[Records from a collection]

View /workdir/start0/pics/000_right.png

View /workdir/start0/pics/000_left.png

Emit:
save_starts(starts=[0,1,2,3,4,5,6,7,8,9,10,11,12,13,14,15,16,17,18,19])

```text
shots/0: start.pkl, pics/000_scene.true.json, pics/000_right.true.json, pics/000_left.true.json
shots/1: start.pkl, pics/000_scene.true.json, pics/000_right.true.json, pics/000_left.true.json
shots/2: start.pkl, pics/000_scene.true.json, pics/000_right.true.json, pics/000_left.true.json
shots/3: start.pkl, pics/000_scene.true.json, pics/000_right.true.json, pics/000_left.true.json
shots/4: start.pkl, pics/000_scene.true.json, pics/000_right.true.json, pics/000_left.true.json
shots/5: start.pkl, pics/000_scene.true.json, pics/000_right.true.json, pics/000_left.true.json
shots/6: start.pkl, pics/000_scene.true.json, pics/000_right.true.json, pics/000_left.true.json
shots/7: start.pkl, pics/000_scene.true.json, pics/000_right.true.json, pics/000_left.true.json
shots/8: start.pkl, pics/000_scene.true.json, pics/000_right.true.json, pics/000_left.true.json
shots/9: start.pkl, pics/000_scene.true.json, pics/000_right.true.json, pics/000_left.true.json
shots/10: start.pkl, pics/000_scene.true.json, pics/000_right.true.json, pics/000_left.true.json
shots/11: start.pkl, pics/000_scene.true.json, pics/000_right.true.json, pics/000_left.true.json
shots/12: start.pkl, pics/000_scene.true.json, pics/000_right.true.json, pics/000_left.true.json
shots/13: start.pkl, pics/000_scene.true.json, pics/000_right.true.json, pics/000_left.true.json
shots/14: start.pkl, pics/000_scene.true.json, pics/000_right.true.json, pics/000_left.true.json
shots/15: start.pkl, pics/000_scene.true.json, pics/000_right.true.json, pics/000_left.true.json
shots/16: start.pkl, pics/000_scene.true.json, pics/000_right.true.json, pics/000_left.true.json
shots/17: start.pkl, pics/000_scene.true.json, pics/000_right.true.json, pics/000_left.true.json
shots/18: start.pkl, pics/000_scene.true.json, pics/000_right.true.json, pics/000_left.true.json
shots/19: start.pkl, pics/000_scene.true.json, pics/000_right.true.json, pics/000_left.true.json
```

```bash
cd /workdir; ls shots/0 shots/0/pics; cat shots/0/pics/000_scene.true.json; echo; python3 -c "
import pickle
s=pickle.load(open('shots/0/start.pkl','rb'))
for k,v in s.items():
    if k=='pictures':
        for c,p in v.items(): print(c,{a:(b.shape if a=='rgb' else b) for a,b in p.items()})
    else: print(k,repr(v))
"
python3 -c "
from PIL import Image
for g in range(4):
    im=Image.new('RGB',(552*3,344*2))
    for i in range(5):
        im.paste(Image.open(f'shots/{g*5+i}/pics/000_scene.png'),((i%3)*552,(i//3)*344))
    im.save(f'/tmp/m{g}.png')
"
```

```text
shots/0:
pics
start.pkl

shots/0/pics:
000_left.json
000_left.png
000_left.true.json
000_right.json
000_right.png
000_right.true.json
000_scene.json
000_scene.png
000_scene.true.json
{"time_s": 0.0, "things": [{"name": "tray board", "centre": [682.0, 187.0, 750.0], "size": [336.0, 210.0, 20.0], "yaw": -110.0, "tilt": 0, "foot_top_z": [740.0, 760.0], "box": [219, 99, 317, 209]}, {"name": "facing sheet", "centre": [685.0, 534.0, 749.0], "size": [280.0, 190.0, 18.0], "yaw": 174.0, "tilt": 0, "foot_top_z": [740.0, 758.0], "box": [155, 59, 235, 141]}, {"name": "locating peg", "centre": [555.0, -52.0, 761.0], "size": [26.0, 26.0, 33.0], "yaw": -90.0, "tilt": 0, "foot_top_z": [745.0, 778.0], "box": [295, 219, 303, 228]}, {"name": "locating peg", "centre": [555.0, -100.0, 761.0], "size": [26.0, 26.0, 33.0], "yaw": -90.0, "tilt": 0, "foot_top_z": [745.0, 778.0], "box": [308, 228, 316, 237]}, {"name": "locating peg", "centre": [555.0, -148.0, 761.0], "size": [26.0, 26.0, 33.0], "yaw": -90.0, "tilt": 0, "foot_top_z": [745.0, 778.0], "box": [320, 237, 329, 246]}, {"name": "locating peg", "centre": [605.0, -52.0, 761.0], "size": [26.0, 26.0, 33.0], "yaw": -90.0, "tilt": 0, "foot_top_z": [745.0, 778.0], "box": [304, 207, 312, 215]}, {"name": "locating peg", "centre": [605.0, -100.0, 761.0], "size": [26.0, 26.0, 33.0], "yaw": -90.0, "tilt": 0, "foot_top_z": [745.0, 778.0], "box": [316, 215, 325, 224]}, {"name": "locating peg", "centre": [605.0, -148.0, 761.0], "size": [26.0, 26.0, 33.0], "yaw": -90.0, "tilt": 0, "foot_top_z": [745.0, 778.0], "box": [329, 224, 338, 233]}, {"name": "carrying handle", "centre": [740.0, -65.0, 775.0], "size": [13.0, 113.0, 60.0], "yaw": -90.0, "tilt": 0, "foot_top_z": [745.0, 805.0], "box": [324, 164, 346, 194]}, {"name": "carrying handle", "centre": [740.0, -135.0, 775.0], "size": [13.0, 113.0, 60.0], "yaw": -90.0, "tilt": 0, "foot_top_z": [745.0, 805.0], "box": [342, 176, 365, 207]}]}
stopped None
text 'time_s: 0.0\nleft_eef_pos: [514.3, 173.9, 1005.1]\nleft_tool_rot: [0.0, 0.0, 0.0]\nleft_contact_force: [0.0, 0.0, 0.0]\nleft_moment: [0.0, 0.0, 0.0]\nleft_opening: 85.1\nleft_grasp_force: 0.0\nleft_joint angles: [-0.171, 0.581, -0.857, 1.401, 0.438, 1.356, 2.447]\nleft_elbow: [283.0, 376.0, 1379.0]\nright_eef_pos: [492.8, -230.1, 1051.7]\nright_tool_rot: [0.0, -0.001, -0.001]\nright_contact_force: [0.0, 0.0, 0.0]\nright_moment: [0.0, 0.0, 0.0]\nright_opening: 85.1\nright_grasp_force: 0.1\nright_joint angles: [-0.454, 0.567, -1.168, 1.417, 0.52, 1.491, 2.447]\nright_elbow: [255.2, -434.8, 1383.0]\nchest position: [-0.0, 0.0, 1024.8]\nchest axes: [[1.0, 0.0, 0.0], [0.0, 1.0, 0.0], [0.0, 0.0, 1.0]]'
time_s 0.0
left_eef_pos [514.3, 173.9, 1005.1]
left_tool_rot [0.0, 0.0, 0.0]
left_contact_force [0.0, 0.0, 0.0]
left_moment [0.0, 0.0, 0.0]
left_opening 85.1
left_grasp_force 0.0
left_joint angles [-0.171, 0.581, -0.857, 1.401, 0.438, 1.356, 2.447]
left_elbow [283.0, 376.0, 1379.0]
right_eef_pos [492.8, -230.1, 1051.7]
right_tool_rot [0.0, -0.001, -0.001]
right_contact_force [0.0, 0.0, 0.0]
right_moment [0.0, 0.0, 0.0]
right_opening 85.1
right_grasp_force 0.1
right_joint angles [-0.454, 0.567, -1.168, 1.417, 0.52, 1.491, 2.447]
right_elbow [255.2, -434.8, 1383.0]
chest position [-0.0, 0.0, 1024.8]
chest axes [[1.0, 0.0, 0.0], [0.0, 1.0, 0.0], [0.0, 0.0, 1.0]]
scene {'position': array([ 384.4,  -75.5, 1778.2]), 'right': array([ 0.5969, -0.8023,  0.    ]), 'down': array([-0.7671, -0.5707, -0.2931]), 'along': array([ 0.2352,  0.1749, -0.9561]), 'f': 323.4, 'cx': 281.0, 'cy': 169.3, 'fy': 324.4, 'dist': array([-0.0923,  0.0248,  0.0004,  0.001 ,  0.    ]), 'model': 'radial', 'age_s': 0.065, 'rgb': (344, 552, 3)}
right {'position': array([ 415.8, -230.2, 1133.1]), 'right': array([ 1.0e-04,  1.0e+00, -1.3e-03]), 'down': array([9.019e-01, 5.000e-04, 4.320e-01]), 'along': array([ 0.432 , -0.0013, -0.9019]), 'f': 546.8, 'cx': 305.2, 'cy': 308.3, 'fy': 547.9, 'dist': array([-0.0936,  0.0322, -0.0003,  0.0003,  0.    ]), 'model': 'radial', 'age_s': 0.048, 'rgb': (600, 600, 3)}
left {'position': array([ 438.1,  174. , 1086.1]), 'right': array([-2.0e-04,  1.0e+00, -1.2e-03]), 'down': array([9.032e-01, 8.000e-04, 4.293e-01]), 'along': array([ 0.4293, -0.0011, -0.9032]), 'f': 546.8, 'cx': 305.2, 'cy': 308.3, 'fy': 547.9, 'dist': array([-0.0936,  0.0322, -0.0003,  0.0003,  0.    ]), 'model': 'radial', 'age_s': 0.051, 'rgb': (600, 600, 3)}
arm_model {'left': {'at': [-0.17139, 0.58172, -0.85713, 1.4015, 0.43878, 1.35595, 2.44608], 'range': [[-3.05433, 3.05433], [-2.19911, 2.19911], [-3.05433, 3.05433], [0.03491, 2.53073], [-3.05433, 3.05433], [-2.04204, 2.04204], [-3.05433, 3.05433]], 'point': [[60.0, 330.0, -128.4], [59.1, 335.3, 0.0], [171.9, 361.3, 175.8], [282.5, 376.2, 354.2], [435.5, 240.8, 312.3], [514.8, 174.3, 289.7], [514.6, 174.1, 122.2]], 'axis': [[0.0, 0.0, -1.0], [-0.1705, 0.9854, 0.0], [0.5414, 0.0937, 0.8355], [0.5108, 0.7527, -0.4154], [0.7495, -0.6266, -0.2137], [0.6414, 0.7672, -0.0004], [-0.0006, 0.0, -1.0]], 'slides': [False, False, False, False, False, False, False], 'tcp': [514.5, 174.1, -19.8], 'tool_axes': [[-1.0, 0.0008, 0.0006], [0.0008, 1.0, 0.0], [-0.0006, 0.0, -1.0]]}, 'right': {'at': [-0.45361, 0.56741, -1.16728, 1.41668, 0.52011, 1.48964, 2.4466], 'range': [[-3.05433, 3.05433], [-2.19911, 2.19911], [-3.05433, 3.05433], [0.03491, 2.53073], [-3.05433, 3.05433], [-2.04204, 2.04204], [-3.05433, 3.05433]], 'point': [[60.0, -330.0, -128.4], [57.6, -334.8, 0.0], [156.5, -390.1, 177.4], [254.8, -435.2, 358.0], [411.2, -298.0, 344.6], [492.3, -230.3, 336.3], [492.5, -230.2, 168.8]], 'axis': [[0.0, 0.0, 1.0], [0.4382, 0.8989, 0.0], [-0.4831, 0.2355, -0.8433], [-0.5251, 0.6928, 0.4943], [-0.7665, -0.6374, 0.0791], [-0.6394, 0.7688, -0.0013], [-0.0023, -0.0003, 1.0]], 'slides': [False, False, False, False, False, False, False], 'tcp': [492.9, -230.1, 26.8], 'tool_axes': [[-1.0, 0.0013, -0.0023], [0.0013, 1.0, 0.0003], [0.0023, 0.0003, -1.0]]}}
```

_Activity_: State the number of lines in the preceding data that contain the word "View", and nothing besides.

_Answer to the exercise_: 2